CavilinQ Secures $8.8 Million Seed Round to Architect Scalable Quantum Interconnect Layers

CavilinQ, a quantum hardware startup based in Cambridge, Massachusetts, successfully closed an $8.8 million seed funding round led by QVT. The investment marks a significant step toward solving the physical scaling bottlenecks that currently limit the capacity of single-processor quantum systems. By developing advanced interconnect hardware, the company aims to unify isolated processors into modular, distributed architectures capable of handling complex, real-world calculations.

The core technology involves cavity-enhanced photonic links that facilitate high-fidelity light-matter interfaces. This approach allows independent quantum processors to function as a singular, unified machine. CEO Shankar G. Menon noted that while quantum utility has been demonstrated in specialized tasks, achieving broad real-world impact requires moving beyond the physical constraints of isolated vacuum chambers and dilution refrigerators that house current processors.

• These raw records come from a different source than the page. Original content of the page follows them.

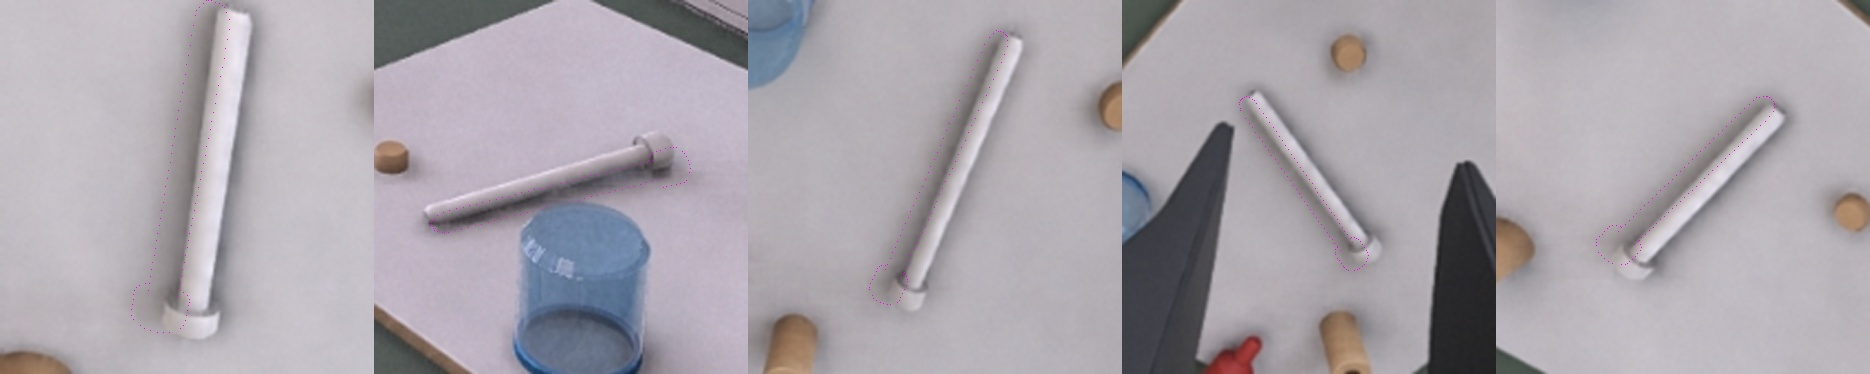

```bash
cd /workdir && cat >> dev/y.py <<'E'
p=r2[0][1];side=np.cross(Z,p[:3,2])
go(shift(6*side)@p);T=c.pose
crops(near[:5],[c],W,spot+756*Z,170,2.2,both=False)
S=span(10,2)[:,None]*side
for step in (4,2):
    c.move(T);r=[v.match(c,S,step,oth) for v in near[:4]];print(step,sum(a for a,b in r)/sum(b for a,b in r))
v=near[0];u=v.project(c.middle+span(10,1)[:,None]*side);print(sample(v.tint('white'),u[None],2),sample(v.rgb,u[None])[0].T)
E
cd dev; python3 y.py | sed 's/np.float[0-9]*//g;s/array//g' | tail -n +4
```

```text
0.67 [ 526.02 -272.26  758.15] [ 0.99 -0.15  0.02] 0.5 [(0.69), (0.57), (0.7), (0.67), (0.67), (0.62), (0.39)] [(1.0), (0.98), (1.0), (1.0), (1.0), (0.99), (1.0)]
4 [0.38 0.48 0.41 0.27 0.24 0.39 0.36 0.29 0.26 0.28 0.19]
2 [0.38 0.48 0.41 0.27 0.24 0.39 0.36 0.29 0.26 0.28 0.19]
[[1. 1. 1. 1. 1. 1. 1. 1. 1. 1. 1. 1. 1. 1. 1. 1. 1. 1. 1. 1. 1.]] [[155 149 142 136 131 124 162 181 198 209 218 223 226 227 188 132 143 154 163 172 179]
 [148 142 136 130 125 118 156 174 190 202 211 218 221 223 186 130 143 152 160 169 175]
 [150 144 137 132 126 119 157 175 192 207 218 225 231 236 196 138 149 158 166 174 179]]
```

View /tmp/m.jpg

The startup originated from academic breakthroughs at the University of Chicago and Harvard University. Co-founders Shankar G. Menon and Brandon Grinkemeyer established the company to commercialize research conducted alongside scientific founders Mikhail Lukin and Hannes Bernien. Their proprietary fabrication process for buckled-dielectric membrane mirrors allows for the scalable production of high-quality optical microcavities, turning bespoke laboratory components into industrial-grade hardware.

Strategic backing for the round came from a diverse group of deep-tech investors, including Safar Partners, MFV Partners, Serendipity Capital, and Harper Court Ventures. The capital is earmarked for the creation of a specialized laboratory and manufacturing facility in Cambridge. These resources will help the team transition from early lab prototypes to production-ready interconnect modules capable of successfully linking multiple independent processors.

Although the technology is designed to be platform-agnostic, CavilinQ will focus its initial demonstrations on neutral atom quantum processors. Neutral atoms are currently a leading modality for achieving large-scale, fault-tolerant computing due to their long coherence times and ability to be manipulated in large numbers. The company’s interconnect layer is expected to offer networking speeds several orders of magnitude faster than current entanglement-based methods.

CTO Brandon Grinkemeyer emphasized that the path to meaningful scale in quantum computing will mirror the history of classical computing, where connected processors proved far more powerful than isolated ones. By positioning itself as a default interconnect layer, CavilinQ seeks to provide the essential infrastructure for the next generation of commercial quantum utility. The company plans to move rapidly toward early demonstrations of its networking capabilities within the next year.